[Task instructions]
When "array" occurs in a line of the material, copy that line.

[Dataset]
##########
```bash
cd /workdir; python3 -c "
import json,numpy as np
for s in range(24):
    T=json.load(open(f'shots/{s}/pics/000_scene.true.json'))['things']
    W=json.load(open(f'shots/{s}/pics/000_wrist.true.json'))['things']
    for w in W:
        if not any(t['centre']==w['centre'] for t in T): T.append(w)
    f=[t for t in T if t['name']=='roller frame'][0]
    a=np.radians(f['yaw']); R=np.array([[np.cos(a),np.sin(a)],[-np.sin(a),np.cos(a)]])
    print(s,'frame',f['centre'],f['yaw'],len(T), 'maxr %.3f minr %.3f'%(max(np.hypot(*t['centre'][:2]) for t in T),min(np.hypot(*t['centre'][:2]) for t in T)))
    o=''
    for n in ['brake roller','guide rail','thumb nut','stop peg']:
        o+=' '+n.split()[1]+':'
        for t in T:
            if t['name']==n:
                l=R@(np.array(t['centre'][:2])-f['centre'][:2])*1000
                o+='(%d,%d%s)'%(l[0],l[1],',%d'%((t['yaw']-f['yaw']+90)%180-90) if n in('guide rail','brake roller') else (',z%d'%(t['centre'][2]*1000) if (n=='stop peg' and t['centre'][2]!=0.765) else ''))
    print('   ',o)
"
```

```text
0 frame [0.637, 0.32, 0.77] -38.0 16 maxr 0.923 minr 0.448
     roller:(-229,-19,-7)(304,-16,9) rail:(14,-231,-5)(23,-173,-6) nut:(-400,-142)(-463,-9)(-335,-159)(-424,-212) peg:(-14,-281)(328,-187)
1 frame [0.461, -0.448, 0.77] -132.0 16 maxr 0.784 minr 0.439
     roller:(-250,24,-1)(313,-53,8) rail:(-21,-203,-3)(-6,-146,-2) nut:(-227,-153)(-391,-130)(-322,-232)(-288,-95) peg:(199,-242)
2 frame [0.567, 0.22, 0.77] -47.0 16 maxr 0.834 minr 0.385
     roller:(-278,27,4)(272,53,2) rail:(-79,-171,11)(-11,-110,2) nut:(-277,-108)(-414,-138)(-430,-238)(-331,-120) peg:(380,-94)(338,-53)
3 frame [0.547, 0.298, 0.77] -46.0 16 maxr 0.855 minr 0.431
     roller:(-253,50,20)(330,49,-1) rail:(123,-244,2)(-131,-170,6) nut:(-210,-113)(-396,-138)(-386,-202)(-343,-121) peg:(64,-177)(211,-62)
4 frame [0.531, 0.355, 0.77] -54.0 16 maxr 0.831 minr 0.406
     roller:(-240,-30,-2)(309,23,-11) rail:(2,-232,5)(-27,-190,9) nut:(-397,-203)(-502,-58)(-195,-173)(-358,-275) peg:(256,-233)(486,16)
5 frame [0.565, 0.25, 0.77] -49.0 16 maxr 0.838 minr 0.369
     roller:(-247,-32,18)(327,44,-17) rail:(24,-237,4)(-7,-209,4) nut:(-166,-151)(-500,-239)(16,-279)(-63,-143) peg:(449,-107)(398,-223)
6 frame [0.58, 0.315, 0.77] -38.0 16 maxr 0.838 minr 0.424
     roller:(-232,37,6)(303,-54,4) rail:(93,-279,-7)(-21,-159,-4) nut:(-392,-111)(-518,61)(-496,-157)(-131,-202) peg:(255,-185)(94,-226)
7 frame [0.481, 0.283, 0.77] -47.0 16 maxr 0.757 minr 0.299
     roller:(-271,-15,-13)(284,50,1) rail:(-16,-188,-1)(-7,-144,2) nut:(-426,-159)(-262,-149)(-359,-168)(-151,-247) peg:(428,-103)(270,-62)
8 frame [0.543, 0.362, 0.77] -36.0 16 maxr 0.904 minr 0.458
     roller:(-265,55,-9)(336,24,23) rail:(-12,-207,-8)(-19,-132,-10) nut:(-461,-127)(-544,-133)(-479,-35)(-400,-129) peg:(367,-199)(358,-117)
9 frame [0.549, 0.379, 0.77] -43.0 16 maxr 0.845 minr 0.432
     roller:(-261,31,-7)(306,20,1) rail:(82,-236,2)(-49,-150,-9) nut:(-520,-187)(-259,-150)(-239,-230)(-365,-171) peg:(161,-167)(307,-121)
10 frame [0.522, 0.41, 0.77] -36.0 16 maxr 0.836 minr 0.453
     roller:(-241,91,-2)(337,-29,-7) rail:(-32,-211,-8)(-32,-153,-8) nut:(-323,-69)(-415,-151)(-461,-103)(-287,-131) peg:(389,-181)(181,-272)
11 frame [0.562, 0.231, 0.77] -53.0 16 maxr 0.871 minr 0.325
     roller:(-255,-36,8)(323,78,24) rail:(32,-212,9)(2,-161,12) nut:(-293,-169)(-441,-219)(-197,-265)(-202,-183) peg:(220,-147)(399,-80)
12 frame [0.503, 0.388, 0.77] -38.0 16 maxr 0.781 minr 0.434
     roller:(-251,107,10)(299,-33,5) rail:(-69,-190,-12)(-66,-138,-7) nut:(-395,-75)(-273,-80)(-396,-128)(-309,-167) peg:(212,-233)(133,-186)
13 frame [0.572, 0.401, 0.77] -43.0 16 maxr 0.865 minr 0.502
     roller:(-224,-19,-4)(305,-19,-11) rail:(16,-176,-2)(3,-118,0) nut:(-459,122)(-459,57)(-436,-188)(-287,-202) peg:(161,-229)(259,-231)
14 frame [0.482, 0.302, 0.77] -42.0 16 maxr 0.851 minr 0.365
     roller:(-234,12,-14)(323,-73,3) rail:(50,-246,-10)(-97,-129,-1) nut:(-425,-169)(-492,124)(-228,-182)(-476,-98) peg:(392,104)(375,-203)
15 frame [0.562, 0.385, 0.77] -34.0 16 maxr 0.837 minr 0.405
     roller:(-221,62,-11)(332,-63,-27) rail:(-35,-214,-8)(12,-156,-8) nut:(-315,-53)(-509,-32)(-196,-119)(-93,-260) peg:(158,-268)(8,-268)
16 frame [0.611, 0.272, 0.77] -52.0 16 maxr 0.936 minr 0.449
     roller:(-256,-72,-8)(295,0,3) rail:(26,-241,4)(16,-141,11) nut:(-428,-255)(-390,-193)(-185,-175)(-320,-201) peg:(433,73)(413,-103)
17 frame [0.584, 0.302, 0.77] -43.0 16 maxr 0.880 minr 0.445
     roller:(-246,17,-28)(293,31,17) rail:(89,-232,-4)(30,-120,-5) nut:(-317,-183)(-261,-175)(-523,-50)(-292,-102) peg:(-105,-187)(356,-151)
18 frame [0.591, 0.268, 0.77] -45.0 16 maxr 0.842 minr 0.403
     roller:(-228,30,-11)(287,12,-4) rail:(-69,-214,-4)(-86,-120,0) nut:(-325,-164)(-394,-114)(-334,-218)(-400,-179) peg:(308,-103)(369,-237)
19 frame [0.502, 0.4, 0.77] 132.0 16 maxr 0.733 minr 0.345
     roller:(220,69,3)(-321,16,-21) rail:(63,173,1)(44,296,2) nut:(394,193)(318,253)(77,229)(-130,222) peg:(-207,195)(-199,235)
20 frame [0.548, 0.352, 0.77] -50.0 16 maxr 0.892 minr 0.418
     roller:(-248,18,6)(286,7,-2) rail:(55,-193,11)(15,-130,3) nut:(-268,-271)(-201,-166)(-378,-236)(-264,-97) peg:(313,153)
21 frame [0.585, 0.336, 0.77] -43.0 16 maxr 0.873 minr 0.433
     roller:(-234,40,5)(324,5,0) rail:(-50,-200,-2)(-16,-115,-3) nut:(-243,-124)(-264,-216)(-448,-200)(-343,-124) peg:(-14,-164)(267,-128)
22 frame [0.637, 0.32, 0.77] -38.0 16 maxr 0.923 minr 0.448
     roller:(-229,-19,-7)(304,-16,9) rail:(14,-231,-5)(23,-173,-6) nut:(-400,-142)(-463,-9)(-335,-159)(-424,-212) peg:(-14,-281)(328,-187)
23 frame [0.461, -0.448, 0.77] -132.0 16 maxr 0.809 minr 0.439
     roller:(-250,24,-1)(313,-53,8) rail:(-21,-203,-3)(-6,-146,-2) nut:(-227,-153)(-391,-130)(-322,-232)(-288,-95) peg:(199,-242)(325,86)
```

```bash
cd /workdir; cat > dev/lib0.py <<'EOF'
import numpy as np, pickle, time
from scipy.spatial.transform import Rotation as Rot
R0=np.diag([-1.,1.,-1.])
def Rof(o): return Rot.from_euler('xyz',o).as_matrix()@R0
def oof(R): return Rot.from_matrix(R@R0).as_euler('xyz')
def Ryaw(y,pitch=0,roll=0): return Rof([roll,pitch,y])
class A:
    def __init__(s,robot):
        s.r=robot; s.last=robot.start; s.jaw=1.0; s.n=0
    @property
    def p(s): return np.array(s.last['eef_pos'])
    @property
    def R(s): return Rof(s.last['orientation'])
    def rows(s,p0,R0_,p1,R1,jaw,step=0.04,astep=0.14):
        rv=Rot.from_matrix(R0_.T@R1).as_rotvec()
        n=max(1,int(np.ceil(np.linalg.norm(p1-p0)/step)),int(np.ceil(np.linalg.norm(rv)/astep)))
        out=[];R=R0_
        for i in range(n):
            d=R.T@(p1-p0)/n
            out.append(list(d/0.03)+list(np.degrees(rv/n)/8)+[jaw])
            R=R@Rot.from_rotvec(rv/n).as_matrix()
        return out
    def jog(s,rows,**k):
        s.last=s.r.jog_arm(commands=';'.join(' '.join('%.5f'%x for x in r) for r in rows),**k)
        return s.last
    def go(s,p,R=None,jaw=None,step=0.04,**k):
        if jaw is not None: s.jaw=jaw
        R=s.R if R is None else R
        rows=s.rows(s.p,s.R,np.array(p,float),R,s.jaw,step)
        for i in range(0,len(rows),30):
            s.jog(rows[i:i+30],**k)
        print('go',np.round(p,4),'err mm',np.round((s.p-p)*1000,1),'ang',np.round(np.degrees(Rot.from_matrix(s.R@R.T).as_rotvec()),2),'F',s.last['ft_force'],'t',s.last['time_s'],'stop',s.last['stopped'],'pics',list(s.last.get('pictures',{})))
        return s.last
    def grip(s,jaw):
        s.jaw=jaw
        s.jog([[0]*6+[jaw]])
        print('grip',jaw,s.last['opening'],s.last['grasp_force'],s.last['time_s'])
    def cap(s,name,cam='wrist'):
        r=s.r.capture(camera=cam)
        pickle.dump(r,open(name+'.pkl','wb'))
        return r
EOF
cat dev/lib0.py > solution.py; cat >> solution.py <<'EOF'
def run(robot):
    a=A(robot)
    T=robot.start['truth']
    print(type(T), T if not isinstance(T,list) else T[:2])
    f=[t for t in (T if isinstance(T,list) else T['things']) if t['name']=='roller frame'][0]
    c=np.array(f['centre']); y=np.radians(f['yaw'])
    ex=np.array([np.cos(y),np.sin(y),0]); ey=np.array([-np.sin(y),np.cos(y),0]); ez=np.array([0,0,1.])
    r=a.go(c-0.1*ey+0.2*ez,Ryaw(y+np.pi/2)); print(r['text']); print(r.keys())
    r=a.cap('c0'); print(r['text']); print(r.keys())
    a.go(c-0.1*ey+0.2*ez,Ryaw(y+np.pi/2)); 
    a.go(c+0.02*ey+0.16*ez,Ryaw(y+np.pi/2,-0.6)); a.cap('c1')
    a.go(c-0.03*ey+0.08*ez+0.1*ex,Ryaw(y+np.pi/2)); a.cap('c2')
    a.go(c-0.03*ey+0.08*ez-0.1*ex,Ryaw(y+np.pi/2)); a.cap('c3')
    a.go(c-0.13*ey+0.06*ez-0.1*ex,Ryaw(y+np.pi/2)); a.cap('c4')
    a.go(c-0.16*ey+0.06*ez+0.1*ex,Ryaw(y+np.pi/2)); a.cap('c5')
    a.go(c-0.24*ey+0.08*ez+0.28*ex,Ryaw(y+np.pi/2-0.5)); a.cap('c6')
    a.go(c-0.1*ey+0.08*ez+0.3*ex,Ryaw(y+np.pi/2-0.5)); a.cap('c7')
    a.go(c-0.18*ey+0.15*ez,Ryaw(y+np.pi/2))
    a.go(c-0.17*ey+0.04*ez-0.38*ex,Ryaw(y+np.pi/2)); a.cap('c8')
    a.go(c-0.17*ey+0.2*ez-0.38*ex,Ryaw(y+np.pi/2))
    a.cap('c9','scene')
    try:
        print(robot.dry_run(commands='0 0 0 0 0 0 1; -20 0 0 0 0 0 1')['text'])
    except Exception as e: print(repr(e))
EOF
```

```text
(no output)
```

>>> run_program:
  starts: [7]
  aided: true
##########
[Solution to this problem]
    a=np.radians(f['yaw']); R=np.array([[np.cos(a),np.sin(a)],[-np.sin(a),np.cos(a)]])
                l=R@(np.array(t['centre'][:2])-f['centre'][:2])*1000
    def p(s): return np.array(s.last['eef_pos'])
        rows=s.rows(s.p,s.R,np.array(p,float),R,s.jaw,step)
    c=np.array(f['centre']); y=np.radians(f['yaw'])
    ex=np.array([np.cos(y),np.sin(y),0]); ey=np.array([-np.sin(y),np.cos(y),0]); ez=np.array([0,0,1.])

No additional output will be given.